Technical data Mercedes-Benz SL (W113) (Manufacturer's figures except where stated)
| Mercedes-Benz | 230 SL | 250 SL | 280 SL |
|---|---|---|---|
| Produced: | 1963–1967 | 1966–1968 | 1967–1971 |
| Chassis code: | W113.042 | W113.043 | W113.044 |
| Engine: | 6-cylinder-inline engine (four-stroke), front-mounted |  |  |
| Engine code: | M 127.II | M 129.II | M 130 |
| Bore x Stroke: | 82 mm (3.2 in) x 72.8 mm (2.9 in) | 82 mm (3.2 in) x 78.8 mm (3.1 in) | 86.5 mm (3.4 in) x 78.8 mm (3.1 in) |
| Displacement: | 2308 cc | 2496 cc | 2778 cc |
| Max. Power @ rpm: | 150 PS (110 kW; 148 hp) @ 5500 | 150 PS (110 kW; 148 hp) @ 5500 | 170 PS (125 kW; 168 hp) @ 5750 |
| Max.

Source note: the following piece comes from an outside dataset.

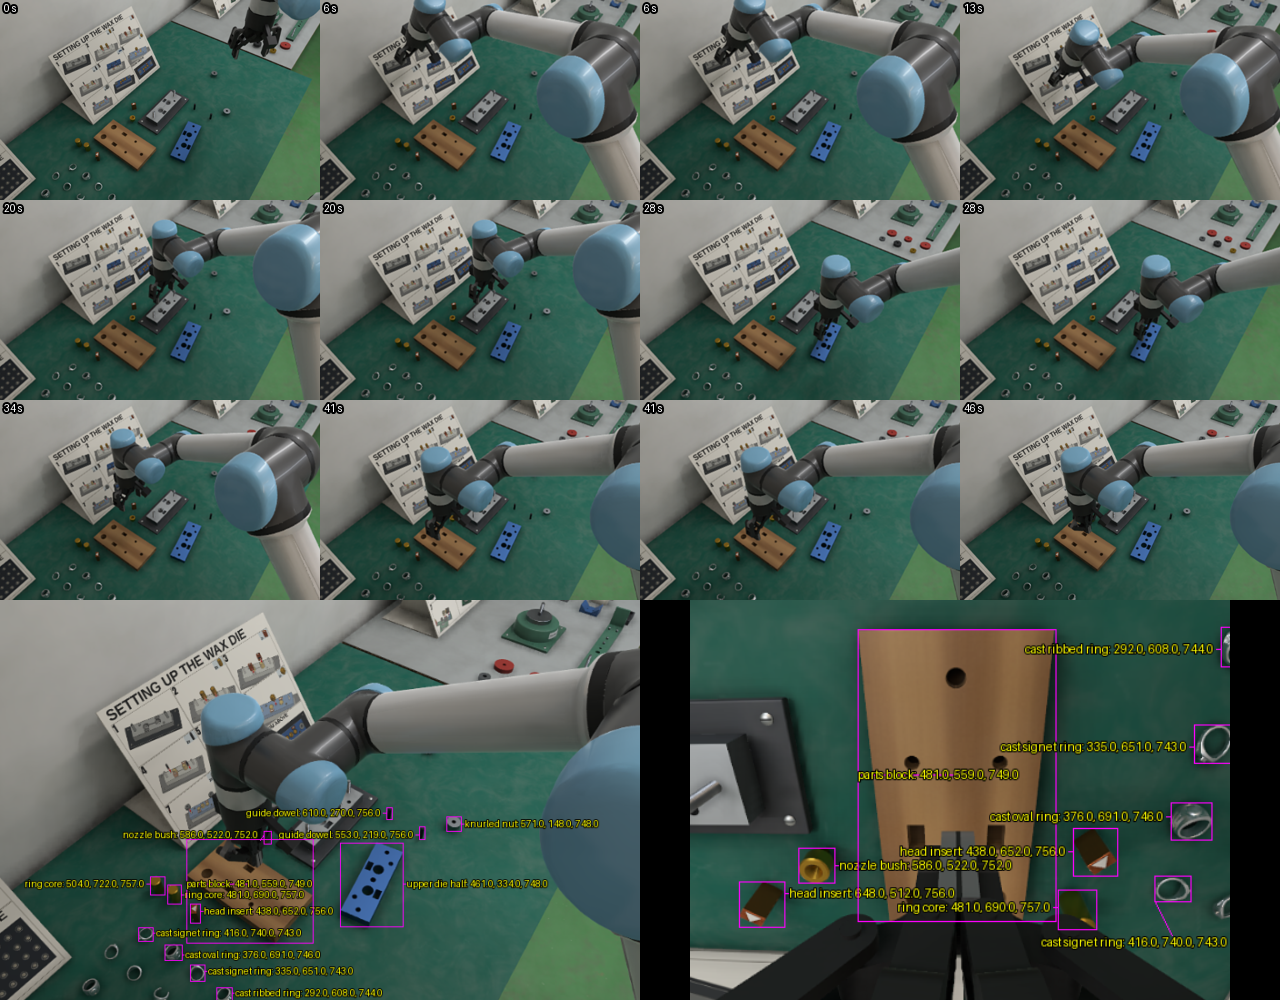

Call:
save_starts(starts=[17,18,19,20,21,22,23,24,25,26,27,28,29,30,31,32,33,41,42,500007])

Torque @ rpm: | 196 N⋅m (145 lb⋅ft) @ 4200 | 216 N⋅m (159 lb⋅ft) @ 4200 | 240 N⋅m (177 lb⋅ft) @ 4500 |
| Compression Ratio: | 9.3: 1 | 9.5: 1 | 9.5: 1 |
| Fuel feed: | Multi-port fuel injection, Bosch mechanical injection pump |  |  |
| Fuel tank capacity: | 65 L (17.2 US gal; 14.3 imp gal) | 82 L (21.7 US gal; 18.0 imp gal) |  |
| Valvetrain: | SOHC, single roller chain | SOHC, duplex chain |  |
| Cooling: | Water |  |  |
| Gearbox: | 4-speed manual, 4-speed automatic or 5-speed manual rear wheel drive, standard axle ratio 3.75:1 (on request 3.69:1 or 3.92:1) |  |  |
| Electrical system: | 12 volt |  |  |
| Front suspension: | Double wishbones, coil springs, stabilising bar |  |  |
| Rear suspension:: | Swing axle, radius arms, compensating spring, coil springs |  |  |
| Brakes: | Disc/Drum brakes (Ø 253 mm (10.0 in) front, 230 mm (9.1 in) rear), power assisted | Disc brakes all around (Ø 273 mm (10.7 in) front, 279 mm (11.0 in) rear), power assisted |  |
| Steering: | Recirculating ball steering, on request power-assisted |  |  |
| Body structure: | Sheet steel, monocoque (unibody) construction |  |  |
| Dry weight: | 1,300 kg (2,900 lb) (hardtop + 49 kg (108 lb)) | 1,360 kg (3,000 lb) (hardtop + 49 kg (108 lb)) |  |
| Loaded weight: | 1,650 kg (3,640 lb) | 1,715 kg (3,781 lb) |  |
| Track front/ rear: | 1,485 mm (58.5 in) 1,485 mm (58.5 in) |  |  |
| Wheelbase: | 2,400 mm (94 in) |  |  |
| Length: | 4,285 mm (168.7 in) |  |  |
| Width: | 1,760 mm (69 in) |  |  |
| Height: | 1,305 mm (51.4 in) |  |  |
| Tyre/Tire sizes: | 185 HR 14 |  |  |
| Top speed: | 200 km/h (124 mph) | 195 km/h (121 mph) | 200 km/h (124 mph) |
| Fuel Consumption (estimate): | 15.0 litres per 100 kilometres (18.8 mpg_{‑imp}; 15.7 mpg_{‑US}) | 16.0 litres per 100 kilometres (17.7 mpg_{‑imp}; 14.7 mpg_{‑US}) | 16.5 litres per 100 kilometres (17.1 mpg_{‑imp}; 14.3 mpg_{‑US}) |
| Price Germany USA: | 22,200 DM $7,506−$7,907, later $6,185−$6,587 | 22,800 DM $6,485−$6,897 | 24,300 DM $6,485−$6,897, later $7,469−$7,909 |

==Famous owners==
Prominent owners of the W113 (mainly 280 SL) included Joan Collins, David Coulthard (midnight blue 1971 280 SL), Tony Curtis, Walt Disney, Juan Manuel Fangio (230SL), John Gutfreund, Charlton Heston, Julio Iglesias, Gene Kelly, John Lennon (dark blue 1965 230 SL, for sale for $495,000 in 2011), Sophia Loren, Kate Moss (metallic blue 280 SL), Stirling Moss, Stevie Nicks, Colin Powell, Priscilla Presley (white 1969 280SL, a gift from her then-husband Elvis Presley, now on permanent display at Graceland), Burt Reynolds, Nico Rosberg, Axel Springer (whose Pininfarina Coupe sold for $1.2M in 2022), John Travolta (havana brown 1970 280 SL, stolen in September 2011) and Peter Ustinov.